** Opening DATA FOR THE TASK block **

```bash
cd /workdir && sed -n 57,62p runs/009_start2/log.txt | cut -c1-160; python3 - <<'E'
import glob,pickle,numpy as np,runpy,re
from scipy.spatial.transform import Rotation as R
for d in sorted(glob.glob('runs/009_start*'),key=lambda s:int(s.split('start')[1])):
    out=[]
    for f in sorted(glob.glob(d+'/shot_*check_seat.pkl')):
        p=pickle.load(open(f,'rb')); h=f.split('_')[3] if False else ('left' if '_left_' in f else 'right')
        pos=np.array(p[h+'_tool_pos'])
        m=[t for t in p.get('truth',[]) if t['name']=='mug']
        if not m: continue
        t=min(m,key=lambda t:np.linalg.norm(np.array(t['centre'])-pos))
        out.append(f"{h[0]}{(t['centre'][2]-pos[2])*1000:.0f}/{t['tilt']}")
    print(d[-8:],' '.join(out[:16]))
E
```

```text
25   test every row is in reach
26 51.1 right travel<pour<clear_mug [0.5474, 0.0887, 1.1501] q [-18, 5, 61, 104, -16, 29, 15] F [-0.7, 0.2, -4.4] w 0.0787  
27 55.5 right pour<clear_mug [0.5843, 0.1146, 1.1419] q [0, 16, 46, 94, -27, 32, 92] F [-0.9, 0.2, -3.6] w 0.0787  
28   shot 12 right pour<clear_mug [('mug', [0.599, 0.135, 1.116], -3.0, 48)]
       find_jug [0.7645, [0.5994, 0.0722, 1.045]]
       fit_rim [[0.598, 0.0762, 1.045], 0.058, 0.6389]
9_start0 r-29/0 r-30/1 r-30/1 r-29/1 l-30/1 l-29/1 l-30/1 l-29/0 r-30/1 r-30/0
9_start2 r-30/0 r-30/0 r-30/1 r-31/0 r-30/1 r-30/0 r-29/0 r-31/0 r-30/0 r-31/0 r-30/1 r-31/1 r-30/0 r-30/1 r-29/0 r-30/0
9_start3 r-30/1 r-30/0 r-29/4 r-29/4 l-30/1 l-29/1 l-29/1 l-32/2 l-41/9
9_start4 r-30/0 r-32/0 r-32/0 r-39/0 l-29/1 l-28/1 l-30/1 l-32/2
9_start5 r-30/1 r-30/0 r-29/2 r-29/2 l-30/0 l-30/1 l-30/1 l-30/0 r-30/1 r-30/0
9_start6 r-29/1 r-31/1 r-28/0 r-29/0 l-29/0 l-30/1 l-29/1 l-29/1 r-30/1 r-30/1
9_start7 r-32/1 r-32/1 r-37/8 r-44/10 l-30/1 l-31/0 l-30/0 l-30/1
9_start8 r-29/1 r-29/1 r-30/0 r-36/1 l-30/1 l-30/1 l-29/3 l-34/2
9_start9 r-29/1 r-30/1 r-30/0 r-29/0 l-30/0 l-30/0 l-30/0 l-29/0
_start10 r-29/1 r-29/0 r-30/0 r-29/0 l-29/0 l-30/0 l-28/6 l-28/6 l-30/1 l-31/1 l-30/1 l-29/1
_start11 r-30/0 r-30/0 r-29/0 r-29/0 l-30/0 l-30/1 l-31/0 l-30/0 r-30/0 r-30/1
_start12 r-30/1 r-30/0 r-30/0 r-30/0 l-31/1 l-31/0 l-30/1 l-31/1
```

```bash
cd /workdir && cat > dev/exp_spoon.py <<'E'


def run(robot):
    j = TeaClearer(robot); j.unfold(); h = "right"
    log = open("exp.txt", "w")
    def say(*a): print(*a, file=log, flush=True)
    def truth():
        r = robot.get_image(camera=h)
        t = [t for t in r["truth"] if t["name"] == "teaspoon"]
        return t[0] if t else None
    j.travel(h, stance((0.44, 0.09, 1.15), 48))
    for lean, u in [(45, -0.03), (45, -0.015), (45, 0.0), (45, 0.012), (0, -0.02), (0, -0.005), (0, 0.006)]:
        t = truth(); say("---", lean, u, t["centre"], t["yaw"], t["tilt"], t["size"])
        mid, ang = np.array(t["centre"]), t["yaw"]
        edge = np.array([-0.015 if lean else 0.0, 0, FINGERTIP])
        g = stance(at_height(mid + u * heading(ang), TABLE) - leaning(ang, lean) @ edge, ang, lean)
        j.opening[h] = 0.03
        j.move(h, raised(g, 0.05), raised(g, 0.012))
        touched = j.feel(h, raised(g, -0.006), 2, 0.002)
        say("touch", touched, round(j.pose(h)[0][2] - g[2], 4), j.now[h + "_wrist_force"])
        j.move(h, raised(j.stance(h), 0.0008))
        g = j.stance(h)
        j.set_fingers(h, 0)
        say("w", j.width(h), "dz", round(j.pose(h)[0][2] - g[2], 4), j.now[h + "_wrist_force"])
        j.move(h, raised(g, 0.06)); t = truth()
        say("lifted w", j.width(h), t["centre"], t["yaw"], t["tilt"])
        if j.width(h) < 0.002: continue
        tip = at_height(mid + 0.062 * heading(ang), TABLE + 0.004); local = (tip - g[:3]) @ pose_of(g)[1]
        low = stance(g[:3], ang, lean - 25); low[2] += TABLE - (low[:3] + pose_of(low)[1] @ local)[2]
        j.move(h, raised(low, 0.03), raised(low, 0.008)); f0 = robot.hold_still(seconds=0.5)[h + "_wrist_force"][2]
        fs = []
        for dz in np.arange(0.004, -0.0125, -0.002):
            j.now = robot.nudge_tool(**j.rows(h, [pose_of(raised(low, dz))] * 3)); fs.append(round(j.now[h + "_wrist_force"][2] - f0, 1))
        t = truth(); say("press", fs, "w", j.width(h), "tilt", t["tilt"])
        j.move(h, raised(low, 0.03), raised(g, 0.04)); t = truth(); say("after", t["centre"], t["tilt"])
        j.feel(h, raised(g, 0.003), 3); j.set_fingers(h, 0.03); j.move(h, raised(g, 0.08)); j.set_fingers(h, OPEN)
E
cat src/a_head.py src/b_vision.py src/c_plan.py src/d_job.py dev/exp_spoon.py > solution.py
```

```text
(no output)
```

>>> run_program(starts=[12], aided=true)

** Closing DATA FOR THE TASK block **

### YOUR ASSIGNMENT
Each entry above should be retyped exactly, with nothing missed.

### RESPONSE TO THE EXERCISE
```bash
cd /workdir && sed -n 57,62p runs/009_start2/log.txt | cut -c1-160; python3 - <<'E'
import glob,pickle,numpy as np,runpy,re
from scipy.spatial.transform import Rotation as R
for d in sorted(glob.glob('runs/009_start*'),key=lambda s:int(s.split('start')[1])):
    out=[]
    for f in sorted(glob.glob(d+'/shot_*check_seat.pkl')):
        p=pickle.load(open(f,'rb')); h=f.split('_')[3] if False else ('left' if '_left_' in f else 'right')
        pos=np.array(p[h+'_tool_pos'])
        m=[t for t in p.get('truth',[]) if t['name']=='mug']
        if not m: continue
        t=min(m,key=lambda t:np.linalg.norm(np.array(t['centre'])-pos))
        out.append(f"{h[0]}{(t['centre'][2]-pos[2])*1000:.0f}/{t['tilt']}")
    print(d[-8:],' '.join(out[:16]))
E
```

```text
25   test every row is in reach
26 51.1 right travel<pour<clear_mug [0.5474, 0.0887, 1.1501] q [-18, 5, 61, 104, -16, 29, 15] F [-0.7, 0.2, -4.4] w 0.0787  
27 55.5 right pour<clear_mug [0.5843, 0.1146, 1.1419] q [0, 16, 46, 94, -27, 32, 92] F [-0.9, 0.2, -3.6] w 0.0787  
28   shot 12 right pour<clear_mug [('mug', [0.599, 0.135, 1.116], -3.0, 48)]
       find_jug [0.7645, [0.5994, 0.0722, 1.045]]
       fit_rim [[0.598, 0.0762, 1.045], 0.058, 0.6389]
9_start0 r-29/0 r-30/1 r-30/1 r-29/1 l-30/1 l-29/1 l-30/1 l-29/0 r-30/1 r-30/0
9_start2 r-30/0 r-30/0 r-30/1 r-31/0 r-30/1 r-30/0 r-29/0 r-31/0 r-30/0 r-31/0 r-30/1 r-31/1 r-30/0 r-30/1 r-29/0 r-30/0
9_start3 r-30/1 r-30/0 r-29/4 r-29/4 l-30/1 l-29/1 l-29/1 l-32/2 l-41/9
9_start4 r-30/0 r-32/0 r-32/0 r-39/0 l-29/1 l-28/1 l-30/1 l-32/2
9_start5 r-30/1 r-30/0 r-29/2 r-29/2 l-30/0 l-30/1 l-30/1 l-30/0 r-30/1 r-30/0
9_start6 r-29/1 r-31/1 r-28/0 r-29/0 l-29/0 l-30/1 l-29/1 l-29/1 r-30/1 r-30/1
9_start7 r-32/1 r-32/1 r-37/8 r-44/10 l-30/1 l-31/0 l-30/0 l-30/1
9_start8 r-29/1 r-29/1 r-30/0 r-36/1 l-30/1 l-30/1 l-29/3 l-34/2
9_start9 r-29/1 r-30/1 r-30/0 r-29/0 l-30/0 l-30/0 l-30/0 l-29/0
_start10 r-29/1 r-29/0 r-30/0 r-29/0 l-29/0 l-30/0 l-28/6 l-28/6 l-30/1 l-31/1 l-30/1 l-29/1
_start11 r-30/0 r-30/0 r-29/0 r-29/0 l-30/0 l-30/1 l-31/0 l-30/0 r-30/0 r-30/1
_start12 r-30/1 r-30/0 r-30/0 r-30/0 l-31/1 l-31/0 l-30/1 l-31/1
```

```bash
cd /workdir && cat > dev/exp_spoon.py <<'E'


def run(robot):
    j = TeaClearer(robot); j.unfold(); h = "right"
    log = open("exp.txt", "w")
    def say(*a): print(*a, file=log, flush=True)
    def truth():
        r = robot.get_image(camera=h)
        t = [t for t in r["truth"] if t["name"] == "teaspoon"]
        return t[0] if t else None
    j.travel(h, stance((0.44, 0.09, 1.15), 48))
    for lean, u in [(45, -0.03), (45, -0.015), (45, 0.0), (45, 0.012), (0, -0.02), (0, -0.005), (0, 0.006)]:
        t = truth(); say("---", lean, u, t["centre"], t["yaw"], t["tilt"], t["size"])
        mid, ang = np.array(t["centre"]), t["yaw"]
        edge = np.array([-0.015 if lean else 0.0, 0, FINGERTIP])
        g = stance(at_height(mid + u * heading(ang), TABLE) - leaning(ang, lean) @ edge, ang, lean)
        j.opening[h] = 0.03
        j.move(h, raised(g, 0.05), raised(g, 0.012))
        touched = j.feel(h, raised(g, -0.006), 2, 0.002)
        say("touch", touched, round(j.pose(h)[0][2] - g[2], 4), j.now[h + "_wrist_force"])
        j.move(h, raised(j.stance(h), 0.0008))
        g = j.stance(h)
        j.set_fingers(h, 0)
        say("w", j.width(h), "dz", round(j.pose(h)[0][2] - g[2], 4), j.now[h + "_wrist_force"])
        j.move(h, raised(g, 0.06)); t = truth()
        say("lifted w", j.width(h), t["centre"], t["yaw"], t["tilt"])
        if j.width(h) < 0.002: continue
        tip = at_height(mid + 0.062 * heading(ang), TABLE + 0.004); local = (tip - g[:3]) @ pose_of(g)[1]
        low = stance(g[:3], ang, lean - 25); low[2] += TABLE - (low[:3] + pose_of(low)[1] @ local)[2]
        j.move(h, raised(low, 0.03), raised(low, 0.008)); f0 = robot.hold_still(seconds=0.5)[h + "_wrist_force"][2]
        fs = []
        for dz in np.arange(0.004, -0.0125, -0.002):
            j.now = robot.nudge_tool(**j.rows(h, [pose_of(raised(low, dz))] * 3)); fs.append(round(j.now[h + "_wrist_force"][2] - f0, 1))
        t = truth(); say("press", fs, "w", j.width(h), "tilt", t["tilt"])
        j.move(h, raised(low, 0.03), raised(g, 0.04)); t = truth(); say("after", t["centre"], t["tilt"])
        j.feel(h, raised(g, 0.003), 3); j.set_fingers(h, 0.03); j.move(h, raised(g, 0.08)); j.set_fingers(h, OPEN)
E
cat src/a_head.py src/b_vision.py src/c_plan.py src/d_job.py dev/exp_spoon.py > solution.py
```

```text
(no output)
```

>>> run_program(starts=[12], aided=true)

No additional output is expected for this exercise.